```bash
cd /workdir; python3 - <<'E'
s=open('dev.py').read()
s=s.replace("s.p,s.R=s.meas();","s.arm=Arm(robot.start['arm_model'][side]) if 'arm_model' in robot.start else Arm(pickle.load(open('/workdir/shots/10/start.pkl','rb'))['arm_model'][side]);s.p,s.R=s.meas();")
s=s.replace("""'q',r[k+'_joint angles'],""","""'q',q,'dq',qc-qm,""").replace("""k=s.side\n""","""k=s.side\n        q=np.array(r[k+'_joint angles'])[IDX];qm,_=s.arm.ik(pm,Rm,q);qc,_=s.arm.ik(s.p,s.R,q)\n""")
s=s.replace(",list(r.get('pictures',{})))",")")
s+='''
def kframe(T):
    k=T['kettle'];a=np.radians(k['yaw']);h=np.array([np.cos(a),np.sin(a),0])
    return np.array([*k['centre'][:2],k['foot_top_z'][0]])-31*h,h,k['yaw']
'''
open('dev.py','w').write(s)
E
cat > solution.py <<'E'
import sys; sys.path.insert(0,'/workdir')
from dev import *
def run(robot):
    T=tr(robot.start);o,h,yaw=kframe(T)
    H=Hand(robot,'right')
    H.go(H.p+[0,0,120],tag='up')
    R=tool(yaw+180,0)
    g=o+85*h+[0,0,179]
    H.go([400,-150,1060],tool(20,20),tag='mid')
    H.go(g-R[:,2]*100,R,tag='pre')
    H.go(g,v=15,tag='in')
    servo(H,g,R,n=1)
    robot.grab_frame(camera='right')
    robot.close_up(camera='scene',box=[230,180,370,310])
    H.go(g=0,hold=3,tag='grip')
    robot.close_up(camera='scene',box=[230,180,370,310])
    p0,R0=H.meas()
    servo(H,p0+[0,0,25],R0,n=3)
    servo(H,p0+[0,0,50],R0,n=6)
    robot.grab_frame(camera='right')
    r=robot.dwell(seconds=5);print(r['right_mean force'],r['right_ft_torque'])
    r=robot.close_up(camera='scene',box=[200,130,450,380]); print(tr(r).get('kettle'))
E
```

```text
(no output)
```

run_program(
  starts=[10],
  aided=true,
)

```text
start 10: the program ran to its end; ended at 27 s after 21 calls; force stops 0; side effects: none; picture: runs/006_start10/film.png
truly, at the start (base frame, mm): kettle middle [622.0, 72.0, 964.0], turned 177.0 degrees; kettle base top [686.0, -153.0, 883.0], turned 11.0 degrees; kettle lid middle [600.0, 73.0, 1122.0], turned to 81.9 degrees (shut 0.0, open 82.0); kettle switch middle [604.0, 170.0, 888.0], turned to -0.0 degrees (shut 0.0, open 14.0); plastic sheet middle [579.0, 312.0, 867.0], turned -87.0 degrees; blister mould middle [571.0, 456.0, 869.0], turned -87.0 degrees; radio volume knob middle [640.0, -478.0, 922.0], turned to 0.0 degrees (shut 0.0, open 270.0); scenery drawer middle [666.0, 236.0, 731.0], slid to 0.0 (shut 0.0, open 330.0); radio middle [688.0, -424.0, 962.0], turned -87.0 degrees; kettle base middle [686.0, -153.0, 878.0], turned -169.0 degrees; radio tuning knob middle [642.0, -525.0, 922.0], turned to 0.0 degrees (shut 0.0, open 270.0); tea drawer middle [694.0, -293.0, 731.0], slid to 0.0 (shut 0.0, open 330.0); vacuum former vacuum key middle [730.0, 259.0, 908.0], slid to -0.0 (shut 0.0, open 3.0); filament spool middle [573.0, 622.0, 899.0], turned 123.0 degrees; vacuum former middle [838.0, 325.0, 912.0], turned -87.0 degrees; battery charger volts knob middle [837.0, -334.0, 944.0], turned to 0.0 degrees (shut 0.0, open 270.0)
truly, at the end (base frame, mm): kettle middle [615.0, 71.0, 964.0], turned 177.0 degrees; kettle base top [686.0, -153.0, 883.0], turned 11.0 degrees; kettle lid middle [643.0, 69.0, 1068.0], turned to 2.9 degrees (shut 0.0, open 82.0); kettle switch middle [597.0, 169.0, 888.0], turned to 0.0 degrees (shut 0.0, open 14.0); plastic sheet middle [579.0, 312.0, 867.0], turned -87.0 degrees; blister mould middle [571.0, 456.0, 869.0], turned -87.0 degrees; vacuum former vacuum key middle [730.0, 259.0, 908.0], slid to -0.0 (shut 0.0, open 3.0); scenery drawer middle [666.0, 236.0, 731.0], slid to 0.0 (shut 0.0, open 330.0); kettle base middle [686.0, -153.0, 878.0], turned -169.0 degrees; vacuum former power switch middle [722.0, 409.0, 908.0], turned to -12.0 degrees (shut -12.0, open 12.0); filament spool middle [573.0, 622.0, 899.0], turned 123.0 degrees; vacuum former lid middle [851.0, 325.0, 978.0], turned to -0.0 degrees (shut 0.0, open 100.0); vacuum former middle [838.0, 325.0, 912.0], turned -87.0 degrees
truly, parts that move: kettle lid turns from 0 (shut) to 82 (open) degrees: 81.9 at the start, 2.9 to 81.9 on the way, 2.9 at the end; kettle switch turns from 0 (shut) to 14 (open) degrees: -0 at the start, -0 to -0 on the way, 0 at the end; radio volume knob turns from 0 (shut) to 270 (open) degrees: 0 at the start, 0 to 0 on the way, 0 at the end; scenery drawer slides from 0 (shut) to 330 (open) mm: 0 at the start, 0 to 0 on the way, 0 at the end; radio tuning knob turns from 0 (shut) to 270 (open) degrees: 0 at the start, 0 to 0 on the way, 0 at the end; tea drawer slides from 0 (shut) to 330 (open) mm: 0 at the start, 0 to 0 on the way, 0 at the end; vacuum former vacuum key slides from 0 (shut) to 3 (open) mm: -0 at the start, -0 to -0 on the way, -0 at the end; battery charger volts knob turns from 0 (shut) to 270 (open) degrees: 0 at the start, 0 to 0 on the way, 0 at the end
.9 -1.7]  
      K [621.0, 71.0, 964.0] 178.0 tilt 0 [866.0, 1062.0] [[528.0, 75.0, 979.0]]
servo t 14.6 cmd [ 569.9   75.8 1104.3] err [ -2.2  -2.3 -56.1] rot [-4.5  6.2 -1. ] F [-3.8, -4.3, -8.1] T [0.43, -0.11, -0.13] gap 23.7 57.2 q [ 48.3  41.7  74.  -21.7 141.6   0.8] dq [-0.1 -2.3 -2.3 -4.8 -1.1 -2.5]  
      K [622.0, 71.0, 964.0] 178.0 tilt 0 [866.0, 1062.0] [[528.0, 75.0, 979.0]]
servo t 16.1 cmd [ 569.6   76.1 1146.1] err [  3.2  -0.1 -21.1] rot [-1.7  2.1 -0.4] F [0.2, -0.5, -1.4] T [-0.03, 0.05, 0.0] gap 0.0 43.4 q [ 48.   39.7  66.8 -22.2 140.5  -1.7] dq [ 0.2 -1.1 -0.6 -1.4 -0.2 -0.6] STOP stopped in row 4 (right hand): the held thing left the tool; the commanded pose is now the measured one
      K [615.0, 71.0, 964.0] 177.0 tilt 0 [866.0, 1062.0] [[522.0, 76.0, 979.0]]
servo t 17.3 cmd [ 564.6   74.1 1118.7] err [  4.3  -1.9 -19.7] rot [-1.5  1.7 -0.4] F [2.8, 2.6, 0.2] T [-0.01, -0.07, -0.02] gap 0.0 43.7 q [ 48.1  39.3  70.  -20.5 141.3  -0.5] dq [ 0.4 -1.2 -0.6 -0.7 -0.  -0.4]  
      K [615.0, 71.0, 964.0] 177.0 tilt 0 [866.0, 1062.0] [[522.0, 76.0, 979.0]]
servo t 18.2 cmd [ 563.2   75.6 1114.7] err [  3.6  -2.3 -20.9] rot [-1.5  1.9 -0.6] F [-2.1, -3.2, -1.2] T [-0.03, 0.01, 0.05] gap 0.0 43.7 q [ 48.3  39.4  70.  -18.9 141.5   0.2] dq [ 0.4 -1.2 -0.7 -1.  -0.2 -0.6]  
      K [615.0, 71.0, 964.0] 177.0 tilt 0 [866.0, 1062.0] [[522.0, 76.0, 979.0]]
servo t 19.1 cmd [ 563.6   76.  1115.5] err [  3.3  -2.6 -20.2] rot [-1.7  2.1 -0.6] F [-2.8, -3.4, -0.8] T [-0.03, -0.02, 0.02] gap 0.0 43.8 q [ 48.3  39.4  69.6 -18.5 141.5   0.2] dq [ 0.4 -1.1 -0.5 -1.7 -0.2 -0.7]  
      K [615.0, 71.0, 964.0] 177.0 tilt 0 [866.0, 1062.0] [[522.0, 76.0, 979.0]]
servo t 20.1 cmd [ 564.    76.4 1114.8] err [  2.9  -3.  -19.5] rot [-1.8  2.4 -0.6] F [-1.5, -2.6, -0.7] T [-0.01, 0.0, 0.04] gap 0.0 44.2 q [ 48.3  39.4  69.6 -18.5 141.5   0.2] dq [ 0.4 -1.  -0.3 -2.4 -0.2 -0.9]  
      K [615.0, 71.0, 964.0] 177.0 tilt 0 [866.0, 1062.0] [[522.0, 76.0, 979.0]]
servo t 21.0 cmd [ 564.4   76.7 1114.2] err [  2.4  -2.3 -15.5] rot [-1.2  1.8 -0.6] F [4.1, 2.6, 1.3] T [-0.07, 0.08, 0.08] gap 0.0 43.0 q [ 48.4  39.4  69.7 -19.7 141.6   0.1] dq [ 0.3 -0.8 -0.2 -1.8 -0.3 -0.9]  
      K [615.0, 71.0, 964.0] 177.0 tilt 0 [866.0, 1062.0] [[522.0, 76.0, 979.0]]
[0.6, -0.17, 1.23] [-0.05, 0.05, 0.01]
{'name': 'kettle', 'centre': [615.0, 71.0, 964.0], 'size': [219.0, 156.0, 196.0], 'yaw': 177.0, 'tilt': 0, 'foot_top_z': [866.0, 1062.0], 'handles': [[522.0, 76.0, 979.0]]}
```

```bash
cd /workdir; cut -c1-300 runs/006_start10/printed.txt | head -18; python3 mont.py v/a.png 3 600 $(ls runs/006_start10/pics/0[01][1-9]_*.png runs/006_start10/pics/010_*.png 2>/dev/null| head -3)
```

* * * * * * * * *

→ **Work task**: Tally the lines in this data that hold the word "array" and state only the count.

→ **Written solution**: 3